Doping of 2D materials often leads to new phenomena and is often considered as a proposition to enhance the electronic transport properties. Specifically, enhancing the electrical conductivity of MoS2 films by doping is always interesting for enhancing its potential application-worthiness. Heavy doping can even cause significant changes to the band edges and work function, thereby boosting the functionality. Because our doped film consist of a high content of 1Tʹ phase rendered by N substitution at the sulfur site, the investigation of electrical transport is very interesting in this case. Indeed, the temperature-dependent in-plane four-probe resistivity measurement on 300 mTorr grown MoS2-xNx thin-film shows an extremely (by a factor of about 500) low room temperature resistivity as compared to that of pristine (undoped) MoS2 film. Because we used different NH3 pressures to grow the films leading to differing N doping concentrations, the intra-atomic interaction and the degree of covalent bonding between N and Mo should differ, leading to distinct differences in the d-electron hopping (Parmar et al., 2019), (Park et al., 2015) We measured the electrical resistivity of MoS2-xNx thin films comprising >80% 1Tʹ+20% 2H phase and pure 2H MoS2 phase film on c-Al2O3. The data over the 200–300 K regime are plotted and compared in Figure 3C. Indeed, the room temperature resistivity (ρ) shows much-enhanced conductivity for the MoS2-xNx/c-Al2O3 (0001) thin films (∼0.036 mΩ-cm) with respect to the pristine 2H phase MoS2/c-Al2O3 (0001) thin films (∼16.8 mΩ-cm). Further, the pressure dependent comparison of T-dependent carrier transport of pristine MoS2/c-Al2O3 (0001) and MoS2-xNx/c-Al2O3 (0001) deposited under different NH3 pressure (10, 100, and, 300 mTorr) depicts the lowest resistivity in the 300 mTorr case (Figure S9). It is quite interesting that although the mixed-phase film shows >80% 1Tʹ phase (which is much above the percolation threshold), it does not show a fully metallic (i.e., decrease in resistivity while lowering the temperature) feature. Because it contains <20% 2H phase (dielectric proximity), electron localization in the semiconducting regions (along with grain boundary scattering effects) may be the contributing factor for this observation.

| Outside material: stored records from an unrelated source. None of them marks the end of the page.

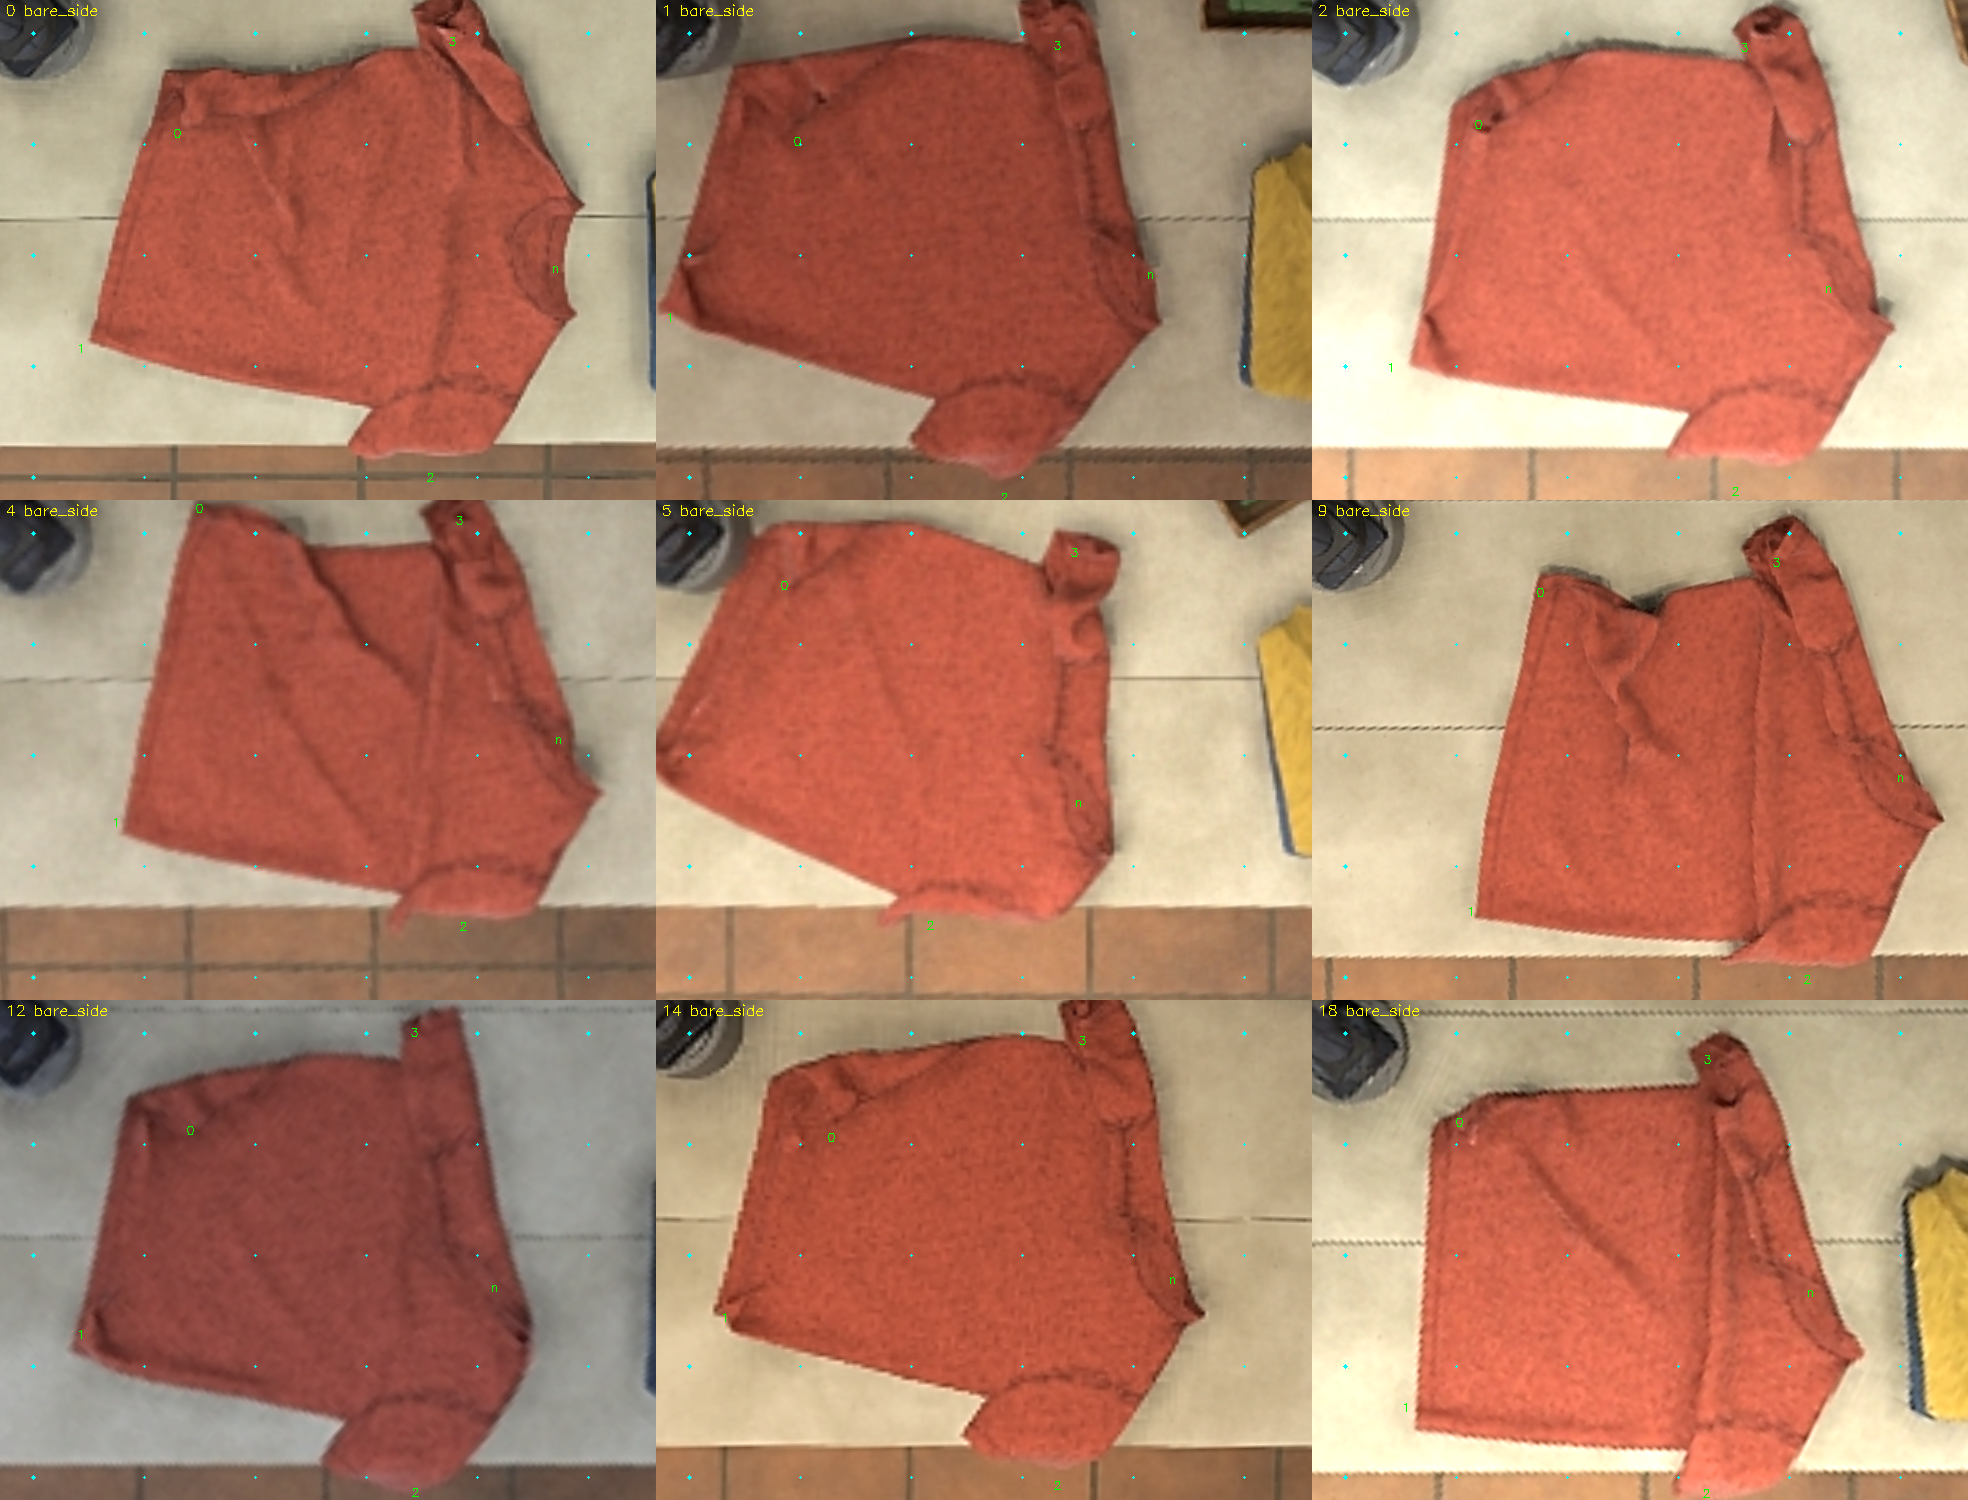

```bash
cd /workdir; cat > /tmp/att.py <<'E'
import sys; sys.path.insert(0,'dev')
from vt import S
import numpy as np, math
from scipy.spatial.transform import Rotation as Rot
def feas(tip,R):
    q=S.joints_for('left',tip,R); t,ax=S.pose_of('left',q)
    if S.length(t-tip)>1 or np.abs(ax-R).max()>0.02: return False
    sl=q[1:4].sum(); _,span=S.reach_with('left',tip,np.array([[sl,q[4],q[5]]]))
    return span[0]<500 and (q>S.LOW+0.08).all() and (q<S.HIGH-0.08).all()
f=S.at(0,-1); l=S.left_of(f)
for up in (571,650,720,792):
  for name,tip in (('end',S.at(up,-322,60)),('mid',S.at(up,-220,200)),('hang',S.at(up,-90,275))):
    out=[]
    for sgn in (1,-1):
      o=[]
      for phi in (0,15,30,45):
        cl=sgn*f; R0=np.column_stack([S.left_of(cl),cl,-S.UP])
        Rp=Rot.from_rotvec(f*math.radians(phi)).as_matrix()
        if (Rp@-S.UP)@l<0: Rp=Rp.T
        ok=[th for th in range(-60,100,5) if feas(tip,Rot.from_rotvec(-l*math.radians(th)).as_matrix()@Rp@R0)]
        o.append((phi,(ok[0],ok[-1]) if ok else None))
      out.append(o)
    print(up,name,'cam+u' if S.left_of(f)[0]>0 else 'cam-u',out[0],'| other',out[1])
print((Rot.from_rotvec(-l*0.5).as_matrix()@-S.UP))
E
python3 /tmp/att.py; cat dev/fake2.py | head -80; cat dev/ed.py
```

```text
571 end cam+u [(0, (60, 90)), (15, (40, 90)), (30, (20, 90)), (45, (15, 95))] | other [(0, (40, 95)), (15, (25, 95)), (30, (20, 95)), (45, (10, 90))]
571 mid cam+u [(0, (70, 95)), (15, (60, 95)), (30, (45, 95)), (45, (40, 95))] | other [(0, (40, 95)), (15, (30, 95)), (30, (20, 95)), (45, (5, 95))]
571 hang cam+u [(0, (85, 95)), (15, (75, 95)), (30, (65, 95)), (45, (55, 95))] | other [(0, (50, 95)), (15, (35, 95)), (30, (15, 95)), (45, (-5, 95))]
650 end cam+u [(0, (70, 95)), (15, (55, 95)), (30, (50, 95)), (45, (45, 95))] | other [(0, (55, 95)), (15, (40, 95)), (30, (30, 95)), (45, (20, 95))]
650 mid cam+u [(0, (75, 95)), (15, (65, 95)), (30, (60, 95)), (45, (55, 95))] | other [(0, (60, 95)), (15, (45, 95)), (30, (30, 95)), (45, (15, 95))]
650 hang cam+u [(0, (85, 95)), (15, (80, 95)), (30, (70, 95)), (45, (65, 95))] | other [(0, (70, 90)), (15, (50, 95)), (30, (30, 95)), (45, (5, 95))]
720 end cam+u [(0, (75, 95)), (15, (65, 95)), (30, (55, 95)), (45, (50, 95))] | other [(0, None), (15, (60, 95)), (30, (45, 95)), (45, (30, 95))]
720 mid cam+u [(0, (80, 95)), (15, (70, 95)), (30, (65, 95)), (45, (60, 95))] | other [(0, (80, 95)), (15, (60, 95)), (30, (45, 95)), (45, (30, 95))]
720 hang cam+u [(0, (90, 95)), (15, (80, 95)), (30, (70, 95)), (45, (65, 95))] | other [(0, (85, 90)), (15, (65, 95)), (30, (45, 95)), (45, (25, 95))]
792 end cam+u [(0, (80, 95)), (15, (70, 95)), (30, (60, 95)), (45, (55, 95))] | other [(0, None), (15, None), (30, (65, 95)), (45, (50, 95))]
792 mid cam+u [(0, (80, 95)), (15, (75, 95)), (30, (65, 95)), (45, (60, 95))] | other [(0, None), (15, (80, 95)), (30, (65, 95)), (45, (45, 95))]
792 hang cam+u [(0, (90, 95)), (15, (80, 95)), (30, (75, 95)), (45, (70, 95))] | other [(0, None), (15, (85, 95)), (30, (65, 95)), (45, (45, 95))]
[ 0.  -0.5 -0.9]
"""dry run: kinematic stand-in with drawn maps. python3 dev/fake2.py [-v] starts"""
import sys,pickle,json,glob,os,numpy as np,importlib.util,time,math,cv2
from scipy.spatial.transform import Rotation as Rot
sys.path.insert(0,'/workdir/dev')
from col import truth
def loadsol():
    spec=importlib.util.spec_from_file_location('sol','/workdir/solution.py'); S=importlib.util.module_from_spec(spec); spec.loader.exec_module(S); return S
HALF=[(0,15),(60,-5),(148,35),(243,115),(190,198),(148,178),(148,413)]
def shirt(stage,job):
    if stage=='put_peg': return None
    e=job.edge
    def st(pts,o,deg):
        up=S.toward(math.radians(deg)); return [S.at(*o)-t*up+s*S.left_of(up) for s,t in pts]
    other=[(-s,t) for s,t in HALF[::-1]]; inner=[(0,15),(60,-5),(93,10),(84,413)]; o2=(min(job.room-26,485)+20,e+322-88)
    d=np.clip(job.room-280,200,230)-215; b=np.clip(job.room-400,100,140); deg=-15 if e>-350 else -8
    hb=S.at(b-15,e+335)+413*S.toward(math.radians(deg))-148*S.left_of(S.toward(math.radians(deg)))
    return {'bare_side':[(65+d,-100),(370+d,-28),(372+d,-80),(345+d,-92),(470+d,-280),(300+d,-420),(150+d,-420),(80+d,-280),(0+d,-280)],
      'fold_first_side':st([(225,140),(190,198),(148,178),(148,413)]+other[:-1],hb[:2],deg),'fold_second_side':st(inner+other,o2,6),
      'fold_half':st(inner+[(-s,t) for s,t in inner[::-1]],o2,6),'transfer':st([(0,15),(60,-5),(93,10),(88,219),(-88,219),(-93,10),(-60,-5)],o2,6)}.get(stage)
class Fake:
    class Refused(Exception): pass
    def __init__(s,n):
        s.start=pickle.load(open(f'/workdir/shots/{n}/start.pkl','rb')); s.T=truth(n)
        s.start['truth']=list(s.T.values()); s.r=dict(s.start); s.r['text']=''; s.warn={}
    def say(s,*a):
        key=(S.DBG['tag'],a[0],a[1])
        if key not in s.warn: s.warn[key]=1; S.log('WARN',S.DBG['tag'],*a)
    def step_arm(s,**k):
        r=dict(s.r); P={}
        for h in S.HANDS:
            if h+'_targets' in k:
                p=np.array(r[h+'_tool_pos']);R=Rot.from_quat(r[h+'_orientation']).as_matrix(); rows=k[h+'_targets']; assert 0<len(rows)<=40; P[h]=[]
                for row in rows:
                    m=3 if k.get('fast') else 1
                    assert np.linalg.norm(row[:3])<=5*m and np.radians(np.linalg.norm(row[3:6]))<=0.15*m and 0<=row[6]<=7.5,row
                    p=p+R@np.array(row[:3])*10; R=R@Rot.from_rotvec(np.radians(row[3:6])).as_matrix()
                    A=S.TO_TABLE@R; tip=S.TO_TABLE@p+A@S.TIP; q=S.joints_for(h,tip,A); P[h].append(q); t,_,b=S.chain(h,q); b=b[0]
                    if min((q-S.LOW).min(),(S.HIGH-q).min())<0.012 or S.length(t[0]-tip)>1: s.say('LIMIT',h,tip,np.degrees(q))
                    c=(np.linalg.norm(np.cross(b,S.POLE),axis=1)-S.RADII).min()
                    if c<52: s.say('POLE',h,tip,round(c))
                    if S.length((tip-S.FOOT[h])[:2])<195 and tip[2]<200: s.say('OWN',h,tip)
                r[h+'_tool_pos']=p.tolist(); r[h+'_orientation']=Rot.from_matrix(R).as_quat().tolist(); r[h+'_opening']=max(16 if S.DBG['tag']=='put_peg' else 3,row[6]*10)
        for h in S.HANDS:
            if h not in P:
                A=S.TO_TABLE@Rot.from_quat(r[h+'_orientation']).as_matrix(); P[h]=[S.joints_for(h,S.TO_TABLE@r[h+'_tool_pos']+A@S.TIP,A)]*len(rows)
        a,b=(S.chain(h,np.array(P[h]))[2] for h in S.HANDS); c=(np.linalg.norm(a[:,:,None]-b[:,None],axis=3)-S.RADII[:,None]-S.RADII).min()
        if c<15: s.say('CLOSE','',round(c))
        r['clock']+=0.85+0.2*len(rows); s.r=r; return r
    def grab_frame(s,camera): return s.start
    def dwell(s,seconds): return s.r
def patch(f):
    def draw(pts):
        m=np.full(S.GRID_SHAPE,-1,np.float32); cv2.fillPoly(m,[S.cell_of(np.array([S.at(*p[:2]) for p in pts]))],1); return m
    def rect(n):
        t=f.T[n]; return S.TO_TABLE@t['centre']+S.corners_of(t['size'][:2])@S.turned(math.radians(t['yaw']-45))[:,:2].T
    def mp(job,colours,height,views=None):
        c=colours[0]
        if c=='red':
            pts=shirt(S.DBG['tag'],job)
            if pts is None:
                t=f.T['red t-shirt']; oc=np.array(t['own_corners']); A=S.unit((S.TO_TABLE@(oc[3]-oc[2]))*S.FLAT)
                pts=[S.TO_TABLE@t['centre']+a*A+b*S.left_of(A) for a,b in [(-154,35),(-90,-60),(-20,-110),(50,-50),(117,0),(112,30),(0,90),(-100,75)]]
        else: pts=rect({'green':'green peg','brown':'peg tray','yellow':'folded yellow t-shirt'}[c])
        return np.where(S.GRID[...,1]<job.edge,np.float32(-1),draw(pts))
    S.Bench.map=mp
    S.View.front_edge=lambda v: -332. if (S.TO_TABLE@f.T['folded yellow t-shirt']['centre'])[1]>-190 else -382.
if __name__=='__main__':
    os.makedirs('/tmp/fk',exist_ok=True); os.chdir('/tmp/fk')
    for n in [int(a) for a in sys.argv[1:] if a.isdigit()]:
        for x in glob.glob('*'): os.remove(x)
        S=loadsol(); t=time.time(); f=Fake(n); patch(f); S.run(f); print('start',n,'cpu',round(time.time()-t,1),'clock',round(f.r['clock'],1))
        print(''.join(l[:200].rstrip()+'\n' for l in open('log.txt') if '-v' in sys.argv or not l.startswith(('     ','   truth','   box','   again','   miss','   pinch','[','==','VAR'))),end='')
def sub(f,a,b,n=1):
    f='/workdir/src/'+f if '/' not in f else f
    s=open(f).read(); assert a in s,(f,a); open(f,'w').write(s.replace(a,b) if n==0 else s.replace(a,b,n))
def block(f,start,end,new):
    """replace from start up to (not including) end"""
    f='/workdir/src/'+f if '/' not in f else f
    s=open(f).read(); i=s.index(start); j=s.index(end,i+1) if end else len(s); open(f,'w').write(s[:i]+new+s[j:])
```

The low-temperature resistivity data can be best fitted with the Mott-variable range hopping (Mott-VRH) model (i.e. ln σ∝ 1/T1/(d+1)) where σ is the conductivity and d the dimension, signifying the important role of Anderson localization due to intrinsic disorder effect (possible structural defects, vacancies, and dislocations to lower the strain energy) for this insulating-like behavior (Figure S10) (Cho et al., 2021), (Zhou et al., 2016) In addition, much lower activation energy of MoS2-xNx (∼30.6 meV) is observed over that of pristine MoS2 (∼91.3 meV) (Figure S11) which also indicates the modification in the electronic correlation and consequent enhancement in electrical conductivity (Mitterreiter et al., 2021). Moreover, reported theoretical calculations reveal that the structural distortion-induced changes in crystal field splitting opens up a gap of ∼100 meV for the semiconducting 1Tʹ phase (Pal et al., 2017).

In addition, we have also examined the I-V characteristics of heavily doped MoS2-xNx thin films and compared the current with respect to pure 2H MoS2 film. The in-plane current was measured across Au/MoS2-xNx and Au/MoS2 interfaces on the application of ±15 V sweep voltage (Figure 3D). The channel length was kept ∼0.6 μm between the two Au contacts. It is important to note here that the doped films show three order enhancement in the current as compared with pristine 2H MoS2. This can be attributed to the fact that the enhancement in the 1Tʹ phase via covalent doping provides a smooth electronic transport through the grain boundaries. Generally, the transport in the polymorphic MoS2 is driven by the tunneling of electrons and percolation from the metal-semiconductor grain boundaries of the 1Tʹ phase and 2H phase. However, the highly doped system provides a uniform 1Tʹ channel with pertinent electronic transport across the electrode.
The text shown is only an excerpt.